HUUSD director of finance and operations Michelle Baker presented the revised FY2023 draft budget to the board this week. The overall expenditures are up 4.3% from the FY2022 budget. Currently projected revenues are up 2.4%. The increase in expenditures includes increases in employee benefits (a $147,689 increase) and salaries (up $53,856). Special Education expenses are also up $589,575 (7.9%) while special education revenues are up $174,679 (5%) in the first year of Act 173, which is “an act relating to enhancing the effectiveness, availability and equity of services provided to students who require additional support.” 

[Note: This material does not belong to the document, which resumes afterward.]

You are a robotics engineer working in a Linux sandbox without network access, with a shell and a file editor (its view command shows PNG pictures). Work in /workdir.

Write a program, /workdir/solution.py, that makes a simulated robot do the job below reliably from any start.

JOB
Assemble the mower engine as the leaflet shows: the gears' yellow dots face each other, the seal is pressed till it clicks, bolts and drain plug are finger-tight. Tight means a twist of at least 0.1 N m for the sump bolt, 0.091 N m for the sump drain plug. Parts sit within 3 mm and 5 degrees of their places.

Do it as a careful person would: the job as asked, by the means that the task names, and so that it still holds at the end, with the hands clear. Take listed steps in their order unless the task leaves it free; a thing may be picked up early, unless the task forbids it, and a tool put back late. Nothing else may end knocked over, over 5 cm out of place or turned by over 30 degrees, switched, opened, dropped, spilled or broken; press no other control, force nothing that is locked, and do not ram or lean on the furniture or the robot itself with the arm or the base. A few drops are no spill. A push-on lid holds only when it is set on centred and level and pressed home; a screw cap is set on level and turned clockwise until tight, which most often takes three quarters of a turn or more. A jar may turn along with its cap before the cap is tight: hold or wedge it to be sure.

The budget report Baker submitted to the board said, “High School vocational tuition expense is up $23,393 based on updated data from the AOE on the six semester average student FTEs attending technical centers totaling 24.41, which is what the FY2023 tuition charges will be based on. The estimate for other consulting professional services is reduced by $31,915 based on actual spending to date and updated estimates.”

 

“The Tax Commissioner’s letter indicated rates across the state would decrease on average by 2.5% with a yield of $12,937 for a point of reference. The reason for the decline in tax rates is totally related to the yield estimate which is projected to go up 14.3%, from $11,317 to $12,937. If the yield projection was an increase of only 2%, the average increase over the last four years, homestead tax rates would be increasing by an average of 10.5%,” according to Baker.

There is a $1.6 million budget surplus from last year, which the board discussed putting towards the district’s maintenance reserve fund, which will be used to make repairs to the Harwood Union building. All board members were in agreement to include the surplus in the maintenance reserve funds.